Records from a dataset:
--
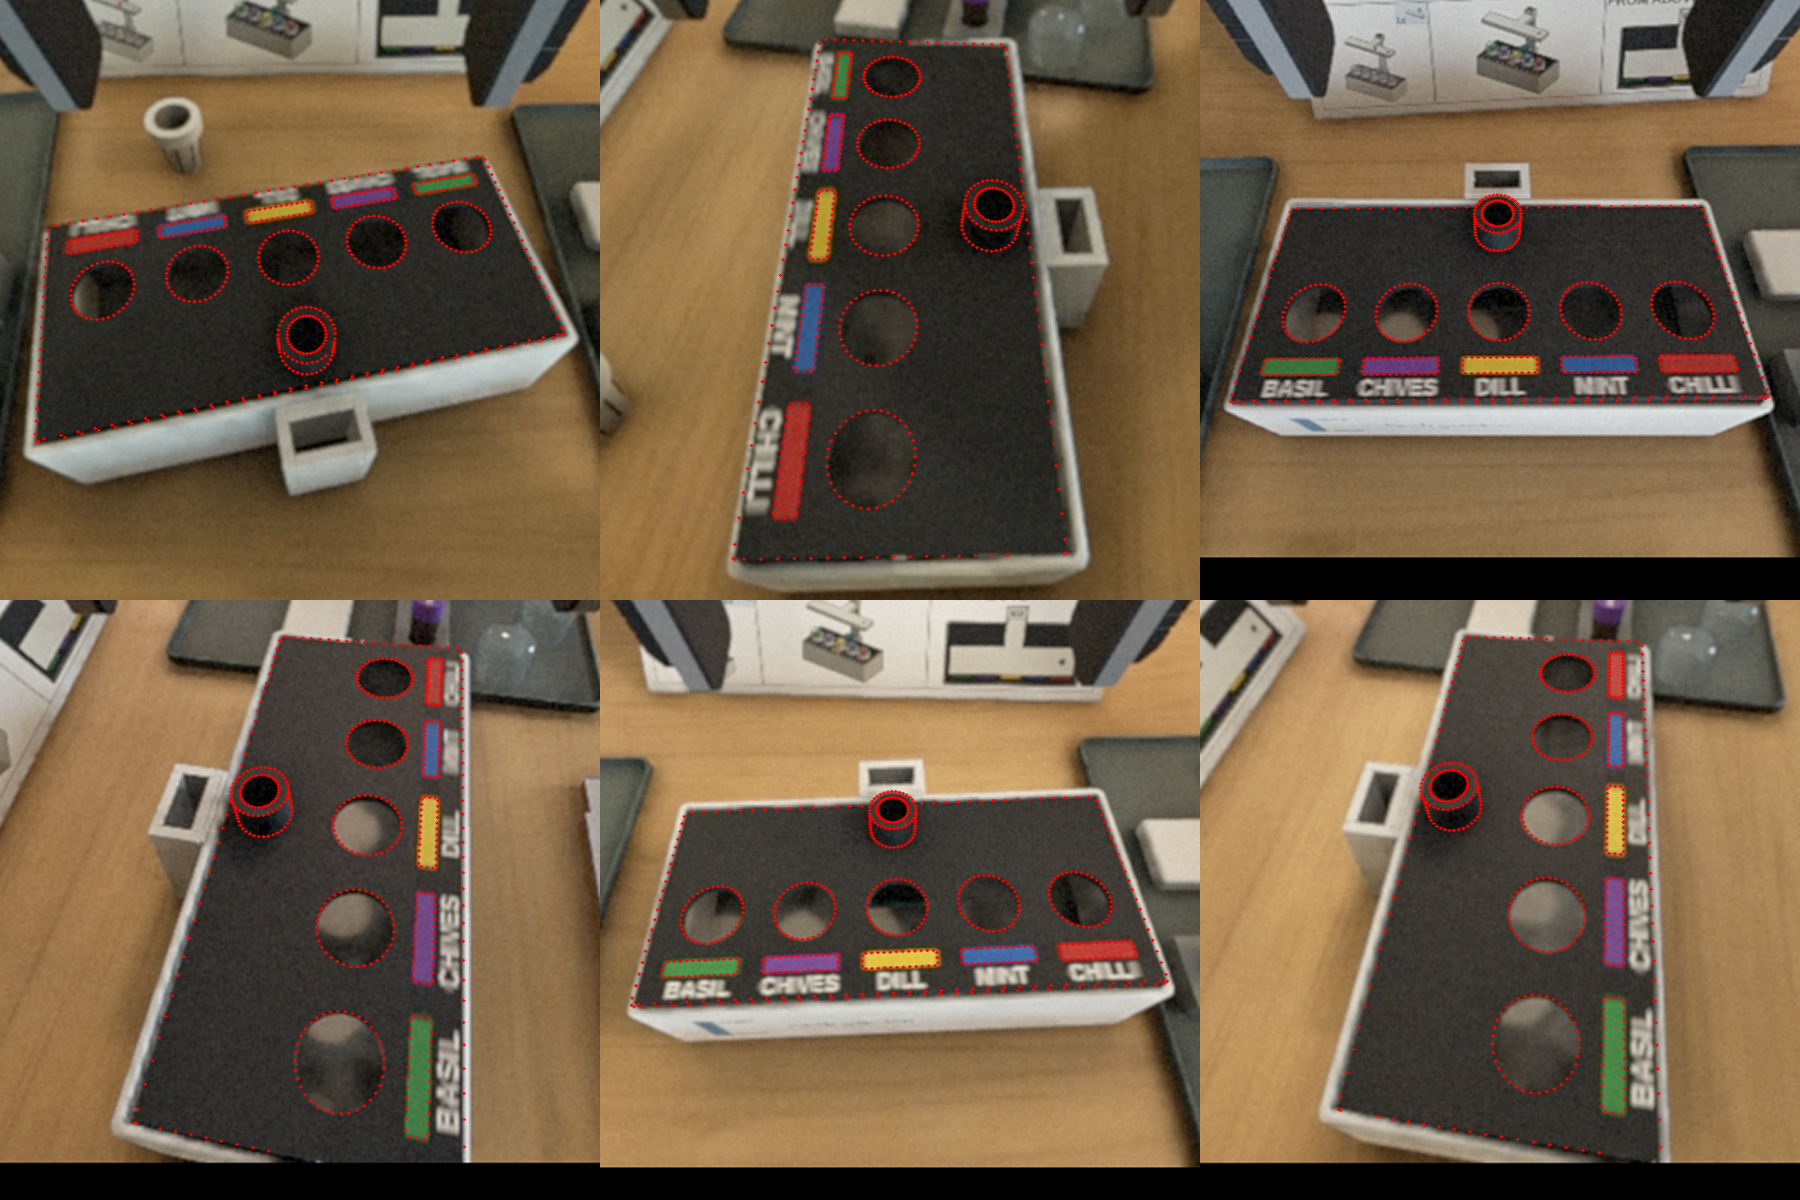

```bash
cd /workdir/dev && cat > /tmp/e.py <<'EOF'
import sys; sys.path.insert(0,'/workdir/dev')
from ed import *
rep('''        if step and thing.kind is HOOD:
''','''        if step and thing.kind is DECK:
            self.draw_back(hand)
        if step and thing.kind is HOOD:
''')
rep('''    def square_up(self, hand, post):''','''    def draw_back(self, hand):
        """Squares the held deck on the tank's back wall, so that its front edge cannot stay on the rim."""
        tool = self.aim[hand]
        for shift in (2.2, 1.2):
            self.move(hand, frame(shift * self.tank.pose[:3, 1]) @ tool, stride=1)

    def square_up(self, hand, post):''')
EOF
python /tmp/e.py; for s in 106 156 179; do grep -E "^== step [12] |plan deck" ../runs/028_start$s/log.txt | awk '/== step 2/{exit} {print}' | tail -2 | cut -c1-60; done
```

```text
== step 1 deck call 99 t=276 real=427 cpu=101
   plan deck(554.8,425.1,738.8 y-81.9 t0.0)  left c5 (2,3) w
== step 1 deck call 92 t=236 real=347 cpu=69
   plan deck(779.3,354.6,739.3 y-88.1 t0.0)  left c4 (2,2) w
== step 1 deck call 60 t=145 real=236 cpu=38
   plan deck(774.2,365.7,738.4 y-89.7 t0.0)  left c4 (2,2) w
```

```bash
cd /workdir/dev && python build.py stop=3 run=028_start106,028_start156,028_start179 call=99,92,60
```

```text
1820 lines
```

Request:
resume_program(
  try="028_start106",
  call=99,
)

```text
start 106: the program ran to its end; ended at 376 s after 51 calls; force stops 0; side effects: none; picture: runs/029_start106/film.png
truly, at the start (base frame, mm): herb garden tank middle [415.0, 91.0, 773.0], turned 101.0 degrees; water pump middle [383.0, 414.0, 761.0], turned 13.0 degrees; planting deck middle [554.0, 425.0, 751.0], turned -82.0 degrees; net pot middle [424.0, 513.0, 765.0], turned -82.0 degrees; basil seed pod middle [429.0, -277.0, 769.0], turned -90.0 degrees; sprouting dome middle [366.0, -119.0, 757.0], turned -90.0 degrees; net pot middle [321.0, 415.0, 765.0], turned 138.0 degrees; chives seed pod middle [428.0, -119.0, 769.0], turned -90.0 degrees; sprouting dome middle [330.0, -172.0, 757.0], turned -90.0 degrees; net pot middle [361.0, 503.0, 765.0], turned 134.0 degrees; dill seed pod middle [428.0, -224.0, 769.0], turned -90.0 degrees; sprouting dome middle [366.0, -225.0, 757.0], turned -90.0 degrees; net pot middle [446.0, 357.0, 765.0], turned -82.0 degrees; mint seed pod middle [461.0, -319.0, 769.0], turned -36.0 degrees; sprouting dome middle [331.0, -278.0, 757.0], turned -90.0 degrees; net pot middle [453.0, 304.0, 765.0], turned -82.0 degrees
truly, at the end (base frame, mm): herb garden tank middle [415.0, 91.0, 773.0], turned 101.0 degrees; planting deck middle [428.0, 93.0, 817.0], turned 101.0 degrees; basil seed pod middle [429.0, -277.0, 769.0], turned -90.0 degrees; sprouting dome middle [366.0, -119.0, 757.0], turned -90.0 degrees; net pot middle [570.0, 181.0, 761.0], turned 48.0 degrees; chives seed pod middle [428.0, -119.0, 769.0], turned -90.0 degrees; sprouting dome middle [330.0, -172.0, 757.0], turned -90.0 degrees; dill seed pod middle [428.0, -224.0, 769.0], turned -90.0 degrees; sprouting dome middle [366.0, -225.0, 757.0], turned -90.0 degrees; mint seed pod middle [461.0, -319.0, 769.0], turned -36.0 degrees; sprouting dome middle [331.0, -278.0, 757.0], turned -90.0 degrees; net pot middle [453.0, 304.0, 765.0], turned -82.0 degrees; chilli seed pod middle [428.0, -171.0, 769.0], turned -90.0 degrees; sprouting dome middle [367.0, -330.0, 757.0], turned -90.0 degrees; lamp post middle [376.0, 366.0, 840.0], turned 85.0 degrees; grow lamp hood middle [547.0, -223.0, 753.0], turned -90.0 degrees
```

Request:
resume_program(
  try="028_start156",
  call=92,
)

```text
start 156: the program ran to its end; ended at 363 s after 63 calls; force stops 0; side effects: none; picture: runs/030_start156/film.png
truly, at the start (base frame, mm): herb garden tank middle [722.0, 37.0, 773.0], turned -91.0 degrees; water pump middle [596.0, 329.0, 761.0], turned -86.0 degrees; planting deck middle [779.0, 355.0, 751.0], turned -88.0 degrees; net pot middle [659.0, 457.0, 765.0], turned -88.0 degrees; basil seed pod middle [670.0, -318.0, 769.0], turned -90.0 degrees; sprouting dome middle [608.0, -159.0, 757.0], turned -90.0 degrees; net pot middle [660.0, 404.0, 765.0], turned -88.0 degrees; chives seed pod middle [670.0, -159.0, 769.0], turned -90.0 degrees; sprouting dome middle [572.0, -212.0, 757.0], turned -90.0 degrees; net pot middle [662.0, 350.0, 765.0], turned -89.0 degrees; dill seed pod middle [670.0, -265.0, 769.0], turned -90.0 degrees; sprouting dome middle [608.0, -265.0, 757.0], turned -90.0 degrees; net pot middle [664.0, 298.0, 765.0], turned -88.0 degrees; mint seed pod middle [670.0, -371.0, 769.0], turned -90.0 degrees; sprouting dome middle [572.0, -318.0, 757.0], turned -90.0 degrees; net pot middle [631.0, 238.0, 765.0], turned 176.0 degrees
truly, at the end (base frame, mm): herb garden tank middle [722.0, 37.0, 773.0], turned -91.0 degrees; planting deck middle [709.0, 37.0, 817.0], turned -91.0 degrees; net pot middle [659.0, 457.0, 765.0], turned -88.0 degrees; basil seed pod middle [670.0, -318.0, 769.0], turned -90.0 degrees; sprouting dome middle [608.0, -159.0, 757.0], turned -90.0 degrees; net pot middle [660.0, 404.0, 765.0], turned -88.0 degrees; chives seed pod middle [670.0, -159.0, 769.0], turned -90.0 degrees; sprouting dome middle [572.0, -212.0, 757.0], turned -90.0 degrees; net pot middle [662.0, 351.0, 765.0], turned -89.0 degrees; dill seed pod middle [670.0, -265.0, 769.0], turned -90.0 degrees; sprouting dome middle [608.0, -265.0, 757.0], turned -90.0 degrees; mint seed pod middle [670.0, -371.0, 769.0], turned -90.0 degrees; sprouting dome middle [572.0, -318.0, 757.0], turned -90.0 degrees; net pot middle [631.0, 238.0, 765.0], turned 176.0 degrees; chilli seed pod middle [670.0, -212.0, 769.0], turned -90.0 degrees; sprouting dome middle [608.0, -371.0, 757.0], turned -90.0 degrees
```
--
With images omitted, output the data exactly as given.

```bash
cd /workdir/dev && cat > /tmp/e.py <<'EOF'
import sys; sys.path.insert(0,'/workdir/dev')
from ed import *
rep('''        if step and thing.kind is HOOD:
''','''        if step and thing.kind is DECK:
            self.draw_back(hand)
        if step and thing.kind is HOOD:
''')
rep('''    def square_up(self, hand, post):''','''    def draw_back(self, hand):
        """Squares the held deck on the tank's back wall, so that its front edge cannot stay on the rim."""
        tool = self.aim[hand]
        for shift in (2.2, 1.2):
            self.move(hand, frame(shift * self.tank.pose[:3, 1]) @ tool, stride=1)

    def square_up(self, hand, post):''')
EOF
python /tmp/e.py; for s in 106 156 179; do grep -E "^== step [12] |plan deck" ../runs/028_start$s/log.txt | awk '/== step 2/{exit} {print}' | tail -2 | cut -c1-60; done
```

```text
== step 1 deck call 99 t=276 real=427 cpu=101
   plan deck(554.8,425.1,738.8 y-81.9 t0.0)  left c5 (2,3) w
== step 1 deck call 92 t=236 real=347 cpu=69
   plan deck(779.3,354.6,739.3 y-88.1 t0.0)  left c4 (2,2) w
== step 1 deck call 60 t=145 real=236 cpu=38
   plan deck(774.2,365.7,738.4 y-89.7 t0.0)  left c4 (2,2) w
```

```bash
cd /workdir/dev && python build.py stop=3 run=028_start106,028_start156,028_start179 call=99,92,60
```

```text
1820 lines
```

Request:
resume_program(
  try="028_start106",
  call=99,
)

```text
start 106: the program ran to its end; ended at 376 s after 51 calls; force stops 0; side effects: none; picture: runs/029_start106/film.png
truly, at the start (base frame, mm): herb garden tank middle [415.0, 91.0, 773.0], turned 101.0 degrees; water pump middle [383.0, 414.0, 761.0], turned 13.0 degrees; planting deck middle [554.0, 425.0, 751.0], turned -82.0 degrees; net pot middle [424.0, 513.0, 765.0], turned -82.0 degrees; basil seed pod middle [429.0, -277.0, 769.0], turned -90.0 degrees; sprouting dome middle [366.0, -119.0, 757.0], turned -90.0 degrees; net pot middle [321.0, 415.0, 765.0], turned 138.0 degrees; chives seed pod middle [428.0, -119.0, 769.0], turned -90.0 degrees; sprouting dome middle [330.0, -172.0, 757.0], turned -90.0 degrees; net pot middle [361.0, 503.0, 765.0], turned 134.0 degrees; dill seed pod middle [428.0, -224.0, 769.0], turned -90.0 degrees; sprouting dome middle [366.0, -225.0, 757.0], turned -90.0 degrees; net pot middle [446.0, 357.0, 765.0], turned -82.0 degrees; mint seed pod middle [461.0, -319.0, 769.0], turned -36.0 degrees; sprouting dome middle [331.0, -278.0, 757.0], turned -90.0 degrees; net pot middle [453.0, 304.0, 765.0], turned -82.0 degrees
truly, at the end (base frame, mm): herb garden tank middle [415.0, 91.0, 773.0], turned 101.0 degrees; planting deck middle [428.0, 93.0, 817.0], turned 101.0 degrees; basil seed pod middle [429.0, -277.0, 769.0], turned -90.0 degrees; sprouting dome middle [366.0, -119.0, 757.0], turned -90.0 degrees; net pot middle [570.0, 181.0, 761.0], turned 48.0 degrees; chives seed pod middle [428.0, -119.0, 769.0], turned -90.0 degrees; sprouting dome middle [330.0, -172.0, 757.0], turned -90.0 degrees; dill seed pod middle [428.0, -224.0, 769.0], turned -90.0 degrees; sprouting dome middle [366.0, -225.0, 757.0], turned -90.0 degrees; mint seed pod middle [461.0, -319.0, 769.0], turned -36.0 degrees; sprouting dome middle [331.0, -278.0, 757.0], turned -90.0 degrees; net pot middle [453.0, 304.0, 765.0], turned -82.0 degrees; chilli seed pod middle [428.0, -171.0, 769.0], turned -90.0 degrees; sprouting dome middle [367.0, -330.0, 757.0], turned -90.0 degrees; lamp post middle [376.0, 366.0, 840.0], turned 85.0 degrees; grow lamp hood middle [547.0, -223.0, 753.0], turned -90.0 degrees
```

Request:
resume_program(
  try="028_start156",
  call=92,
)

```text
start 156: the program ran to its end; ended at 363 s after 63 calls; force stops 0; side effects: none; picture: runs/030_start156/film.png
truly, at the start (base frame, mm): herb garden tank middle [722.0, 37.0, 773.0], turned -91.0 degrees; water pump middle [596.0, 329.0, 761.0], turned -86.0 degrees; planting deck middle [779.0, 355.0, 751.0], turned -88.0 degrees; net pot middle [659.0, 457.0, 765.0], turned -88.0 degrees; basil seed pod middle [670.0, -318.0, 769.0], turned -90.0 degrees; sprouting dome middle [608.0, -159.0, 757.0], turned -90.0 degrees; net pot middle [660.0, 404.0, 765.0], turned -88.0 degrees; chives seed pod middle [670.0, -159.0, 769.0], turned -90.0 degrees; sprouting dome middle [572.0, -212.0, 757.0], turned -90.0 degrees; net pot middle [662.0, 350.0, 765.0], turned -89.0 degrees; dill seed pod middle [670.0, -265.0, 769.0], turned -90.0 degrees; sprouting dome middle [608.0, -265.0, 757.0], turned -90.0 degrees; net pot middle [664.0, 298.0, 765.0], turned -88.0 degrees; mint seed pod middle [670.0, -371.0, 769.0], turned -90.0 degrees; sprouting dome middle [572.0, -318.0, 757.0], turned -90.0 degrees; net pot middle [631.0, 238.0, 765.0], turned 176.0 degrees
truly, at the end (base frame, mm): herb garden tank middle [722.0, 37.0, 773.0], turned -91.0 degrees; planting deck middle [709.0, 37.0, 817.0], turned -91.0 degrees; net pot middle [659.0, 457.0, 765.0], turned -88.0 degrees; basil seed pod middle [670.0, -318.0, 769.0], turned -90.0 degrees; sprouting dome middle [608.0, -159.0, 757.0], turned -90.0 degrees; net pot middle [660.0, 404.0, 765.0], turned -88.0 degrees; chives seed pod middle [670.0, -159.0, 769.0], turned -90.0 degrees; sprouting dome middle [572.0, -212.0, 757.0], turned -90.0 degrees; net pot middle [662.0, 351.0, 765.0], turned -89.0 degrees; dill seed pod middle [670.0, -265.0, 769.0], turned -90.0 degrees; sprouting dome middle [608.0, -265.0, 757.0], turned -90.0 degrees; mint seed pod middle [670.0, -371.0, 769.0], turned -90.0 degrees; sprouting dome middle [572.0, -318.0, 757.0], turned -90.0 degrees; net pot middle [631.0, 238.0, 765.0], turned 176.0 degrees; chilli seed pod middle [670.0, -212.0, 769.0], turned -90.0 degrees; sprouting dome middle [608.0, -371.0, 757.0], turned -90.0 degrees
```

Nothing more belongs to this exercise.